Or perhaps Mill understood Hume all too well, and therefore reviled him.
Mill's Calvinism was evident in his conviction that reason must keep stern control over the passions – a conviction which hardly fitted well with Benthamite hedonism. Cadre men are notorious puritans, and Mill puritanically disliked and distrusted drama or art. The actor, he charged, was ‘the slave of the most irregular appetites and passions of his species’, and Mill was hardly the one to delight in sensuous beauty for its own sake. Painting and sculpture Mill scorned as the lowest of the arts, only there to gratify a frivolous love of ostentation. Since Mill, in a typically Benthamite utilitarian manner, believed that human action is only ‘rational’ if done in a prudent, calculating manner, he demonstrated in his History of British India a complete inability to understand anyone motivated by mystical religious asceticism or by a drive for military glory or self-sacrifice.
If Emil Kauder is right, and Scottish Calvinism accounts for Smith's introduction of the labour theory of value into economics, then Scottish Calvinism even more accounts for James Mill's forceful and determined crusade for the labour theory of value and perhaps for its playing a central role in the Ricardian system.
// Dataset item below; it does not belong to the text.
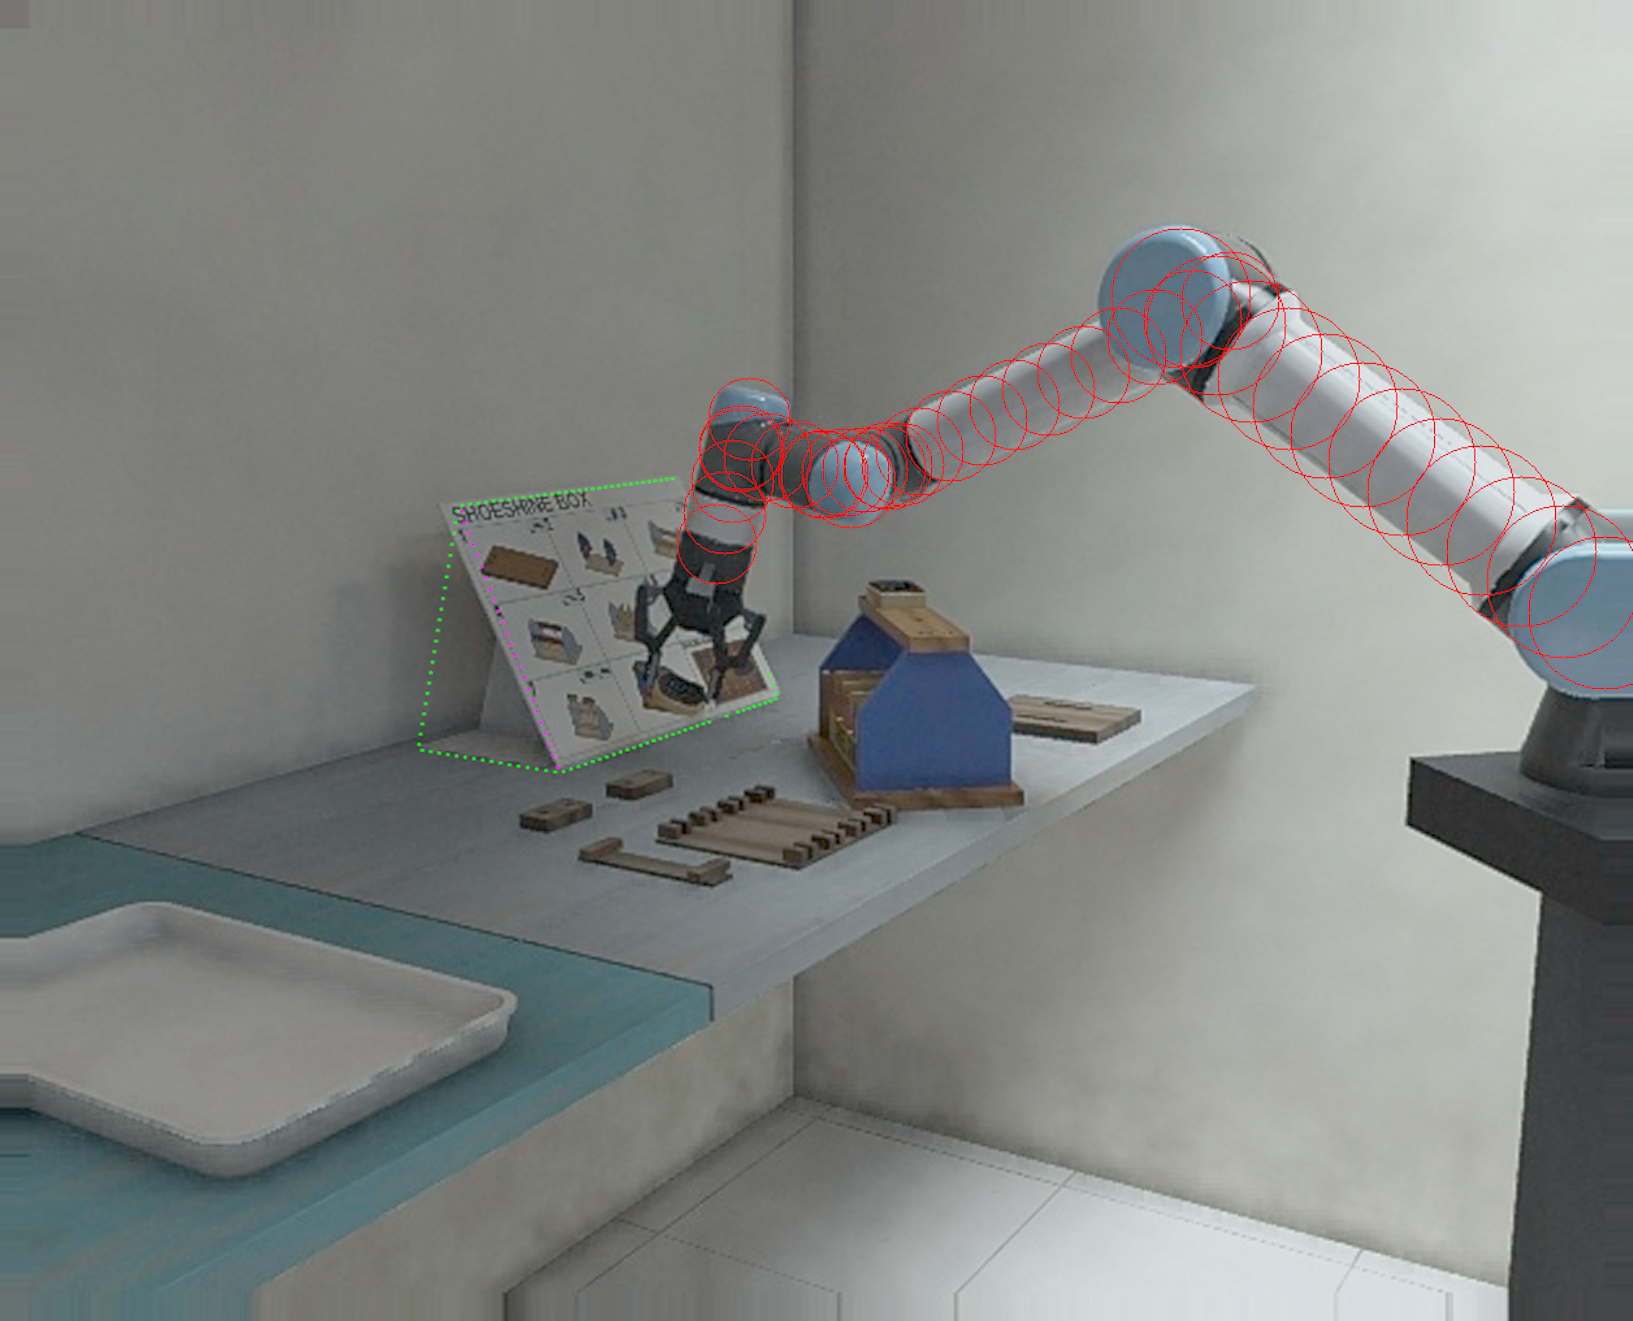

It also might explain the devoted adherence to the labour theory by Mill's fellow Scot and student of Dugald Stewart, John R. McCulloch.
A prime, and particularly successful example of Mill the cadre man at work was his role in driving through Parliament the great Reform Bill of 1832. The centrepiece of Mill's political theory was his devotion to democracy and universal suffrage; but he was sensibly willing to settle, temporarily, for the Reform Bill, which decisively expanded British suffrage from an aristocratic and gerrymandered to a large middle-class base. Mill was the behind-the-scenes ‘Lenin’ and master manipulator of the drive for the Reform Bill. His strategy was to play on the fear of the timorous and centrist Whig government that the masses would erupt in violent revolution if the bill were not passed. Mill and his radicals knew full well that no such revolution was in the offing; but Mill, through friends and allies placed strategically in the press, was able to orchestrate a deliberate campaign of press deception that fooled and panicked the Whigs into passing the bill. The campaign of lies was engaged in by important sectors of the press: by the Examiner, a leading weekly owned and edited by the Benthamite radical Albany Fonblanque: by the widely read Morning Chronicle, a Whig daily edited by Mill's old friend John Black, who made the paper a vehicle for the utilitarian radicals; and by the Spectator, edited by the Benthamite S. Rintoul. The Times was also friendly to the radicals at this point, and the leading Birmingham radical, Joseph Parkes, was owner and editor of the Birmingham Journal. Not only that; Parkes was able to have his mendacious stories on the allegedly revolutionary public opinion of Birmingham printed as factual reports in the Morning Chronicle and the Times. So well did Mill accomplish his task that most later historians have been taken in as well.
Ever the unifier of theory and praxis, James Mill paved the way for this organized campaign of deception by writing in justification of lying for a worthy end. While truth was important, Mill conceded, there are special circumstances ‘in which another man is not entitled to the truth’. Men, he wrote, should not be told the truth ‘when they make bad use of it’. Ever the utilitarian! Of course, as usual, it was the utilitarian who was to decide whether the other man's use was going to be ‘good’ or ‘bad’.
Mill then escalated his defence of lying in politics. In politics, he claimed, disseminating ‘wrong information’ (or, as we would now say, ‘disinformation’) is ‘not a breach of morality, but on the contrary a meritorious act... when it is conducive to the prevention of misrule. In no instance is any man less entitled to right information, than when he would employ it for the perpetuation of misrule’.
A decade and a half later, John Arthur Roebuck, one of Mill's top aides in the campaign, and later a radical MP and historian of the drive for reform, admitted that

to attain our end, much was said that no one really believed; much was done that no one would like to own... often, when there was no danger, the cry of alarm was raised to keep the House of Lords and the aristocracy generally in what was termed a state of wholesome terror.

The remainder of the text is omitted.